A practical scenario where the EventBus proves to be useful is a well-known by now online-shop. When the user clicks the buy button, we might want that many operations be triggered behind the scenes, so that for eg. a shopping cart changes its list of items, a pop up is displayed, and the processed item disappears from the initial list of items. The implementation might imply registering three events for each of the required action. One or several listeners can be registered to listen for these events. When the buy button is issued, the EventBus fires these events, delegating the handle responsibility to registered listeners.

However, for the sake of simplicity, I prefer expressing a shorter example, and inspect that some events are indeed handled by one registered listener. The following snippet of code is straight-forward:

describe("EventBus", function () {
  var openConnectionEvent, sendStreamEvent;

  beforeEach(function () {
    openConnectionEvent = "openConnectionEvent";
    sendStreamEvent = "sendStreamEvent";

describe("having a collection of event/listeners - fixture", function () {
  beforeEach(function () {
  EventBus.registerEvent(sendStreamEvent, openConnectionListener);
  EventBus.registerEvent(sendStreamEvent, sendStreamListener);

  afterEach(function () {

  describe("#fireEvents - operation", function () {
   it("should trigger all registered listeners to handle the operation",
   function () {
   spyOn(console, "log").andCallThrough();
   // ... other related expectations
}) ;

This specification pretty much shows what Jasmine is capable of. It provides the setup and the teardown mechanisms for "arranging" the context and some powerful spies as the Test Double Pattern implementation. Spies let us inspect what methods have been called and, optional, with what arguments. We can also instruct the calls to return specific results and we can also check if a method was invoked via the real implementation. This is the purpose of the andCallThrough() method.

Specifications integration in a Continuous Integration environment is a trivial task.

Following the "describe" blocks, we can easily understand what the behavior of the feature reflects.


BDD comes as an augmentation over the traditional TDD. BDD drives the application design to a more loosely coupled architecture. Refactoring phase introduces the incremental design.

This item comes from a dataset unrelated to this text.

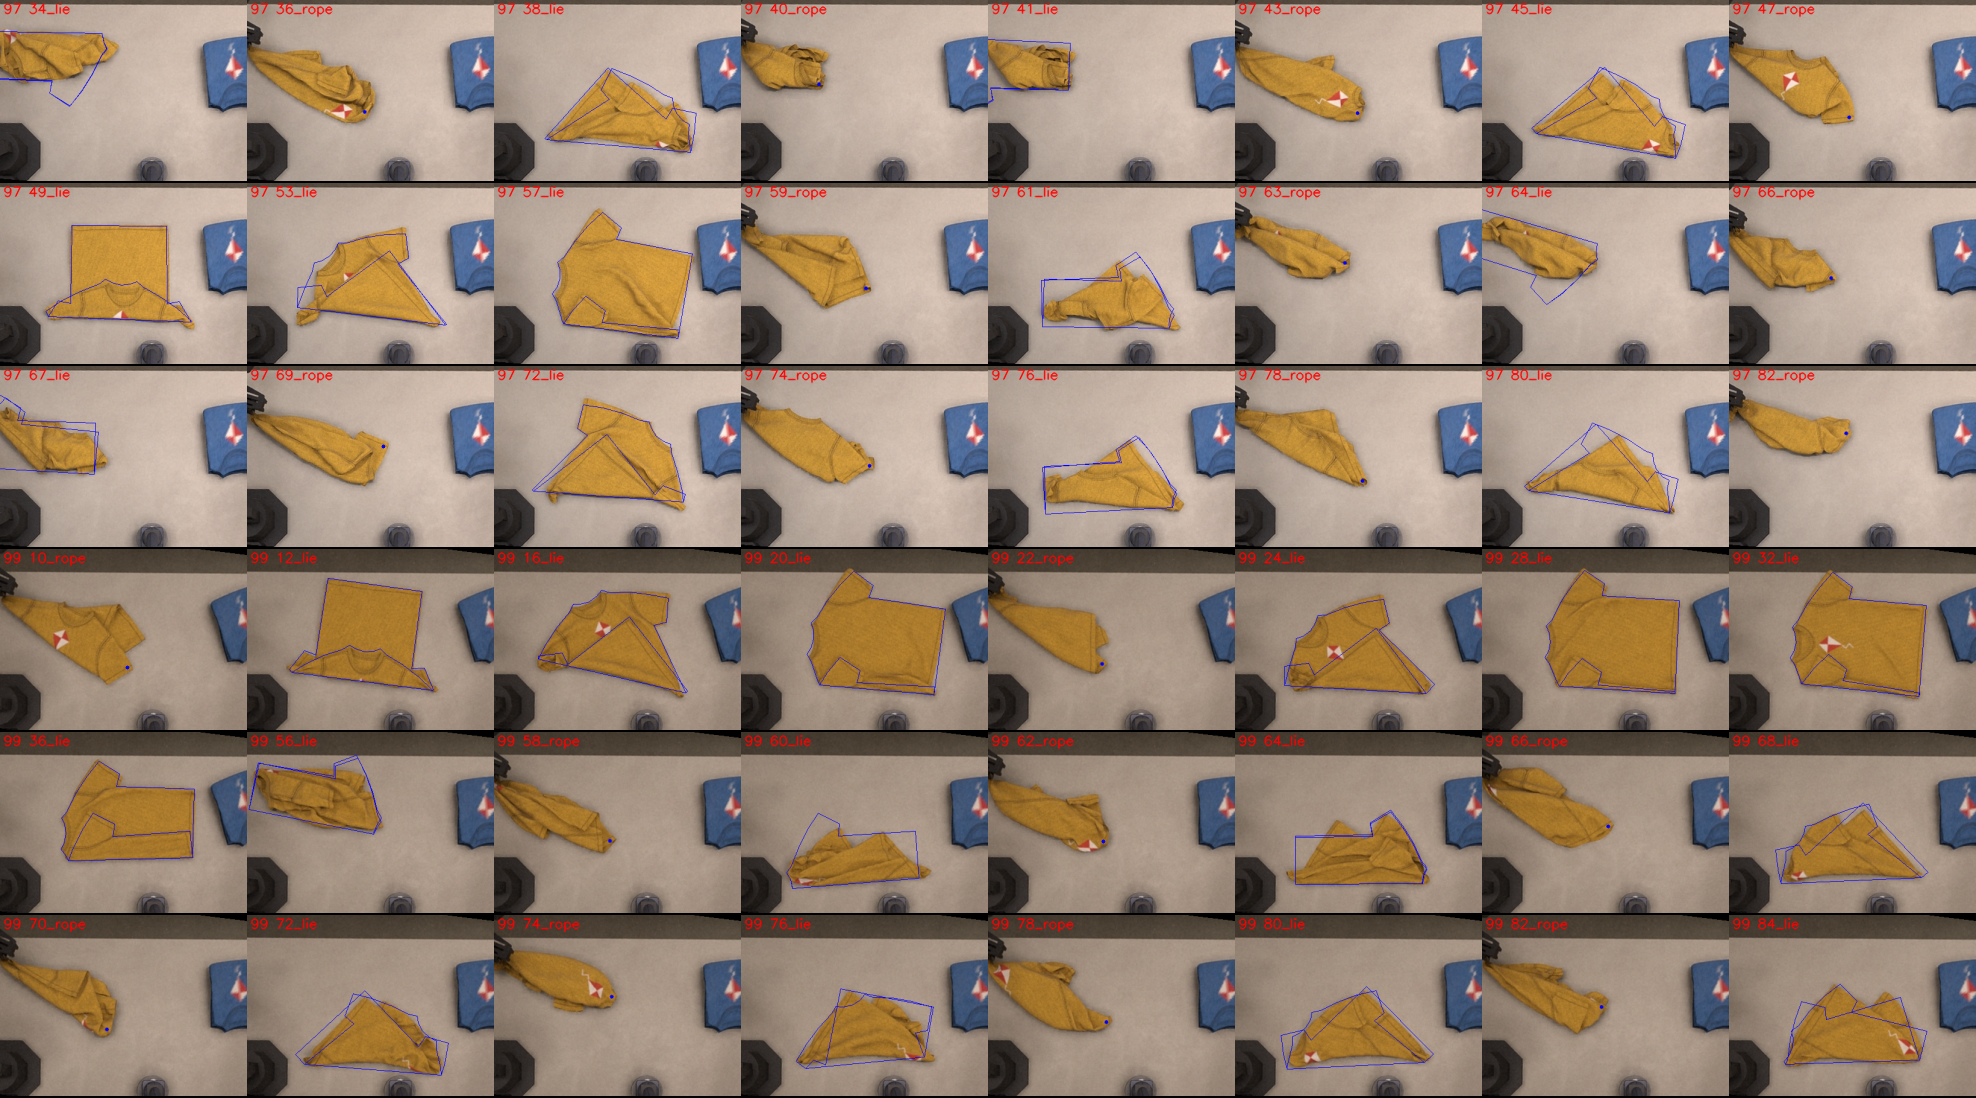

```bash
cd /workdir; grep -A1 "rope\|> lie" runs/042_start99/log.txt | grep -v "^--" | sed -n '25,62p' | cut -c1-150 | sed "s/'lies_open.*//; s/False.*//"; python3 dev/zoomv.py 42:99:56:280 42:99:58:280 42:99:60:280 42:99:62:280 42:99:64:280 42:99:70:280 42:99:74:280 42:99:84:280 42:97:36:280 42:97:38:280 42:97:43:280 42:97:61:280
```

Outside IN form of development is at the heart of BDD. It states that we should start from a high-level specification, and go down the road splitting it into more cohesive unities. This way we ensure that only what"s in the requirements get implemented and we avoid doing a premature BDUF. Outside In introduces a partial constraint, because we will not be able to run the high-level specification until all the inner-circle is fully implemented. Some frameworks provide a "cross-this-specification" mechanism (likewise Jasmine) that allows to bypass the high-level implementation until all the low-level specifications are done implemented. In the same time, it forces us to depend and think upon abstractions, which is a good approach in an OOD world. That way we postpone the real implementation until we have enough insight of the business problem.

The good part is that we can do BDD in a dynamic language like JavaScript as well, starting from the low-level specifications.

Probably if we do TDD well, we are already doing BDD.